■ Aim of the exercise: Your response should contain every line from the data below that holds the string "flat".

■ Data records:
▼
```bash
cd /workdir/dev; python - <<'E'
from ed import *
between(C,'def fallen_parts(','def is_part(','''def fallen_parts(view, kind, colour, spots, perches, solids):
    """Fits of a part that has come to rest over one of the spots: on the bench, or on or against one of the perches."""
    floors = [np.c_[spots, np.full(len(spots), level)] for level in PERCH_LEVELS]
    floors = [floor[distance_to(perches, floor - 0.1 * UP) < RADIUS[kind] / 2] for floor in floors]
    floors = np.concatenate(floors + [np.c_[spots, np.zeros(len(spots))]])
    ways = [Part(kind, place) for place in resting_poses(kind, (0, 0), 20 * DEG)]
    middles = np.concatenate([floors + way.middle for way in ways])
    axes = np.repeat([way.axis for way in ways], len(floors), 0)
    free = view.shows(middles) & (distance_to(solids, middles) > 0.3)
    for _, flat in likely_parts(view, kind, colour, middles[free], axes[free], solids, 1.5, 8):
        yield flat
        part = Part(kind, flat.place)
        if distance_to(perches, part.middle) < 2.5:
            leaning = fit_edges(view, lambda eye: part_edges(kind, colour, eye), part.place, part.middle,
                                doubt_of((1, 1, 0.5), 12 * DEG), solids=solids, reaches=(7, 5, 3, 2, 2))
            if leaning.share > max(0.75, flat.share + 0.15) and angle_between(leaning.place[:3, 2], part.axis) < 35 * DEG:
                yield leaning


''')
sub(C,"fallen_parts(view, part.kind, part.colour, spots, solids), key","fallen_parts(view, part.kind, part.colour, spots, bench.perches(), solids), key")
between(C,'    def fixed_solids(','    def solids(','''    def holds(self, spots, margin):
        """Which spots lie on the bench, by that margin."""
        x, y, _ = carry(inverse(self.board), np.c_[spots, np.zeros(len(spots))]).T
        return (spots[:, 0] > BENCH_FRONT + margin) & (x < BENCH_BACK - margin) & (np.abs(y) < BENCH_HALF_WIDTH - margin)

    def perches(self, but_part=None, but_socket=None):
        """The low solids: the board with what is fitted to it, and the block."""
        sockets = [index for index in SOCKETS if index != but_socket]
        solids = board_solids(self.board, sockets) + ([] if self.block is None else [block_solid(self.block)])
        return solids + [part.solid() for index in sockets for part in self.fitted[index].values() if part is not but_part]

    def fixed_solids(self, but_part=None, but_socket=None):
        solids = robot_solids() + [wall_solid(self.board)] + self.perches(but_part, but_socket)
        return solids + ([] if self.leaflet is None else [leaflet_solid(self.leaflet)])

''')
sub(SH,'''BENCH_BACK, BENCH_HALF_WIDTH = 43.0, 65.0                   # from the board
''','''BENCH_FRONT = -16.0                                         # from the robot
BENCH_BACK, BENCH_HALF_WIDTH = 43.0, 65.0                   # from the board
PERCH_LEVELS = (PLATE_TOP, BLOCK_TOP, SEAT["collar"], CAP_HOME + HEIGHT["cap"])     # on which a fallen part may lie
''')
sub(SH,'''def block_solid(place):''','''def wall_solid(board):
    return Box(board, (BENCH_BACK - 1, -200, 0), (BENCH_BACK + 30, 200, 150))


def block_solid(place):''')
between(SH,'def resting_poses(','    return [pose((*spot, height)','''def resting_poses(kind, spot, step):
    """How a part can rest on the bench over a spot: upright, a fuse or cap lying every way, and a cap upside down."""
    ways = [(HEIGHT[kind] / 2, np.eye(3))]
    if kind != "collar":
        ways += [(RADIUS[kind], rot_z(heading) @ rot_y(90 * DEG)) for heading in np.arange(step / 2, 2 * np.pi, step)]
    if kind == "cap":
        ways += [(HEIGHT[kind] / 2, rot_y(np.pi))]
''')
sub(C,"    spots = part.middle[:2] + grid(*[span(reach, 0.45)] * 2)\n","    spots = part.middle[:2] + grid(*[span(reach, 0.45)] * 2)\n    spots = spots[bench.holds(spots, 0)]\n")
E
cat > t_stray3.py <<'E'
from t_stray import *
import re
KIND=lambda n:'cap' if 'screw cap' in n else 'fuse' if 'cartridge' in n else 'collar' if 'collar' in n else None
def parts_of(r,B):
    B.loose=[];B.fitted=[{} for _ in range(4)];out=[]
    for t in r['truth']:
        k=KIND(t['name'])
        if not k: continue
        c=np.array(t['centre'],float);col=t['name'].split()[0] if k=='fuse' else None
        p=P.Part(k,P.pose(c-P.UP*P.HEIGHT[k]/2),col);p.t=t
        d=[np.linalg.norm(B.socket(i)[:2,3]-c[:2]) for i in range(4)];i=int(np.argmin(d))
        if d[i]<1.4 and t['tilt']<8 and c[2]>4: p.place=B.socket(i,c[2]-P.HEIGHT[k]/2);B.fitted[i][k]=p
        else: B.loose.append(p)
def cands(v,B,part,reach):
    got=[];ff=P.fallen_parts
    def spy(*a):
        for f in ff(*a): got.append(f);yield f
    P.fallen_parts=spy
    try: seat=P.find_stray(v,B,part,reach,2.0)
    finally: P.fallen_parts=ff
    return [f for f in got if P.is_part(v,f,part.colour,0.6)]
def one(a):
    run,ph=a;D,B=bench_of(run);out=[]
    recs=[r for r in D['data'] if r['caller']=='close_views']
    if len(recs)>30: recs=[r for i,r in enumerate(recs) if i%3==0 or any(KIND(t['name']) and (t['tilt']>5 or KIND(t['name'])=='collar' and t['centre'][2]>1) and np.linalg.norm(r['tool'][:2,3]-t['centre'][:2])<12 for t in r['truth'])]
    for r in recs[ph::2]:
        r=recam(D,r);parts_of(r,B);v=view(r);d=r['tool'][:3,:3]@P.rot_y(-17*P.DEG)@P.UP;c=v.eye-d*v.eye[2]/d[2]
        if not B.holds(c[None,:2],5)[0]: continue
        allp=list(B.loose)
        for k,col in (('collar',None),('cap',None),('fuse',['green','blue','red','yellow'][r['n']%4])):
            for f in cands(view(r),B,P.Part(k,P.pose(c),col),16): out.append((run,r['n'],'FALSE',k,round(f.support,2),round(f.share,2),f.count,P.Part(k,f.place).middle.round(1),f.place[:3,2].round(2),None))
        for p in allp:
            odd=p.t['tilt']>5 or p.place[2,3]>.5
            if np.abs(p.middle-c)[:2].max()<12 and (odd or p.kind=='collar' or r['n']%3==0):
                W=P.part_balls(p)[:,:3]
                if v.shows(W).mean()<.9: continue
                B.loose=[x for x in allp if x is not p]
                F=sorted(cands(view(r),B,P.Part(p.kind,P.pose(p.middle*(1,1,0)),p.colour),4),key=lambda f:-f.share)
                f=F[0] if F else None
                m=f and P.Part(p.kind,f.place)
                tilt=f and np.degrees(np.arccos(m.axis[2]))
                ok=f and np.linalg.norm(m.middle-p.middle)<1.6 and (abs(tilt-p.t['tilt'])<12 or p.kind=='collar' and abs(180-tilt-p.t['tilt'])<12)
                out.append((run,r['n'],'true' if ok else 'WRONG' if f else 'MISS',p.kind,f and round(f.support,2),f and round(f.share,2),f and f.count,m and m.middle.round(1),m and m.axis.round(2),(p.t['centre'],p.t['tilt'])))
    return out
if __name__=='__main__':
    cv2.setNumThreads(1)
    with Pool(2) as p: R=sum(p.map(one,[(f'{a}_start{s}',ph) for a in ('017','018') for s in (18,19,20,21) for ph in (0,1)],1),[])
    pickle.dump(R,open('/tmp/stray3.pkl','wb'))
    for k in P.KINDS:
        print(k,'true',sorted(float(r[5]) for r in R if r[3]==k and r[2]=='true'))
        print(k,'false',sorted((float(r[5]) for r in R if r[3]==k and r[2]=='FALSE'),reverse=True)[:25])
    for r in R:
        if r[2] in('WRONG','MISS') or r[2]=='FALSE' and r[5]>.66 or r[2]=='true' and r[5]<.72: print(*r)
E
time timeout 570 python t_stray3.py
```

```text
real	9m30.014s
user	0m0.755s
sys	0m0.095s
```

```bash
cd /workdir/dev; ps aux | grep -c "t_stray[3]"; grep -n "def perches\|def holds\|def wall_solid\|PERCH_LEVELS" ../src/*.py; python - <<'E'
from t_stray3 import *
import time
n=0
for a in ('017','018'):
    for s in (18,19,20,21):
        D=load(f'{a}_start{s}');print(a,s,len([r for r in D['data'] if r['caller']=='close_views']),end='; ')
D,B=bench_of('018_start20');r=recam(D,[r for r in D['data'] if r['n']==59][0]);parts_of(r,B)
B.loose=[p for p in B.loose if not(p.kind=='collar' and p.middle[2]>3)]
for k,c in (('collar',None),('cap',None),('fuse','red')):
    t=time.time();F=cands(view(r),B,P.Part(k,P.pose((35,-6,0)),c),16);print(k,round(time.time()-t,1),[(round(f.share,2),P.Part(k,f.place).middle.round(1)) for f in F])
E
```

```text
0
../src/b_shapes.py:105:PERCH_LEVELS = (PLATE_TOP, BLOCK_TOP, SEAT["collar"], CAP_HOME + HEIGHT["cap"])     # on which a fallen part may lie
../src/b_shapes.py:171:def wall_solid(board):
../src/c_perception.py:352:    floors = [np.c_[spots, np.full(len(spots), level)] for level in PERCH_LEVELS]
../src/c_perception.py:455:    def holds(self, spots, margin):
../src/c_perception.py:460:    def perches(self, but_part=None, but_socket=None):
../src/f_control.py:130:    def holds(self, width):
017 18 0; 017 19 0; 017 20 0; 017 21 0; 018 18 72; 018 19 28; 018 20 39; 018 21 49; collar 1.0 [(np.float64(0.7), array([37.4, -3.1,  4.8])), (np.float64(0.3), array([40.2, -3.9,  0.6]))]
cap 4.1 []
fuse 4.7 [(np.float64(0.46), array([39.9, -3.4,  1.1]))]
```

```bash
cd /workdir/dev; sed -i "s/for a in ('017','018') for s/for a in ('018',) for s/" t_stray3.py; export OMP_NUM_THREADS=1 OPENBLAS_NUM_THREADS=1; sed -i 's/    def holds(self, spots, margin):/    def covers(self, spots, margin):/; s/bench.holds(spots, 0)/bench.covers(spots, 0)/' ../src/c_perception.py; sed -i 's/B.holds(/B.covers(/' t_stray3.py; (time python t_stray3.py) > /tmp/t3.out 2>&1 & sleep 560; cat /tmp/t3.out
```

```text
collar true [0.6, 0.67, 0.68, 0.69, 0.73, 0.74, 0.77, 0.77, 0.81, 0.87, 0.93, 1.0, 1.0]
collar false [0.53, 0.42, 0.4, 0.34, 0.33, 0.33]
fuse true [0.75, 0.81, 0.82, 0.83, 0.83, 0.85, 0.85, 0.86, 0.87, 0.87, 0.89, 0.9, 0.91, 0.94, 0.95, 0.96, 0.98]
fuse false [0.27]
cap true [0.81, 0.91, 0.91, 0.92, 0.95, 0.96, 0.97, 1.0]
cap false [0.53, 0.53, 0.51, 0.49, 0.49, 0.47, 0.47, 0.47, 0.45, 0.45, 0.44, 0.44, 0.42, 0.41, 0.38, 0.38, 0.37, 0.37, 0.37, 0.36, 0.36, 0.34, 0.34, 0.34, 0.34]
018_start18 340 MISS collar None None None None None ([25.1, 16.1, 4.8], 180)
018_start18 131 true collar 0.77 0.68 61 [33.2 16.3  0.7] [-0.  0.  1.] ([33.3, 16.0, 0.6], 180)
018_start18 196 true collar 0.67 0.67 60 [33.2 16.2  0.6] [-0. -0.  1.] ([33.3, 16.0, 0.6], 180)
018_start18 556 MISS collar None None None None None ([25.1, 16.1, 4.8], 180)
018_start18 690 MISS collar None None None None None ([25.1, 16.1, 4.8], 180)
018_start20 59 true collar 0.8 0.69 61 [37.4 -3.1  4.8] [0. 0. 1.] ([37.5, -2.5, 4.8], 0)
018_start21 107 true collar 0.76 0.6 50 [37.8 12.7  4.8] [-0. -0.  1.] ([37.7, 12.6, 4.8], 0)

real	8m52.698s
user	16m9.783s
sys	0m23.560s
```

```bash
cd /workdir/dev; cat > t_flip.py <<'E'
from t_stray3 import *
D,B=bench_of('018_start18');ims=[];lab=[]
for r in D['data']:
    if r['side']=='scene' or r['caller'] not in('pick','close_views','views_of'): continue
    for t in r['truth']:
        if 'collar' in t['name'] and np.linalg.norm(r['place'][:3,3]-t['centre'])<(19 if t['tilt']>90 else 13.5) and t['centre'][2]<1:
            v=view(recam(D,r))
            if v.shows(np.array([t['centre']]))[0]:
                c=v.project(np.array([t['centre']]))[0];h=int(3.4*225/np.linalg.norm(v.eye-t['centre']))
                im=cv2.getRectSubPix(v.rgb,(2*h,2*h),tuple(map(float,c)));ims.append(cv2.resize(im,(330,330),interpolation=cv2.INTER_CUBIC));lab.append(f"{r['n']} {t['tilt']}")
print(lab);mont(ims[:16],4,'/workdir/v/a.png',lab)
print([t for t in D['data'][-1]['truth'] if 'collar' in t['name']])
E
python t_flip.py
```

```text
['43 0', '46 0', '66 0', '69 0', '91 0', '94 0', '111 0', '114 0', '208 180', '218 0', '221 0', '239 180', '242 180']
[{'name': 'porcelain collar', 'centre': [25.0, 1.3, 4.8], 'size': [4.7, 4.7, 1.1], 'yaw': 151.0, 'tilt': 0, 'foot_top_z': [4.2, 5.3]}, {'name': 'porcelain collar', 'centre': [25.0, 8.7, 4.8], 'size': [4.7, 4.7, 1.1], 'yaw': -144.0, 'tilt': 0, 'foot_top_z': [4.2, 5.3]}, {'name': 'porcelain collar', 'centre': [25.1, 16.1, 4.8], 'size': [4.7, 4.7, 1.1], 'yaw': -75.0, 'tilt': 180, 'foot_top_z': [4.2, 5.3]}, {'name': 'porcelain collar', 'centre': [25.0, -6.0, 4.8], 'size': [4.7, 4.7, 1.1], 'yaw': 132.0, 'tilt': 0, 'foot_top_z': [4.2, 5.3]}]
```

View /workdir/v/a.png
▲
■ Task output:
    for _, flat in likely_parts(view, kind, colour, middles[free], axes[free], solids, 1.5, 8):
        yield flat
        part = Part(kind, flat.place)
            if leaning.share > max(0.75, flat.share + 0.15) and angle_between(leaning.place[:3, 2], part.axis) < 35 * DEG:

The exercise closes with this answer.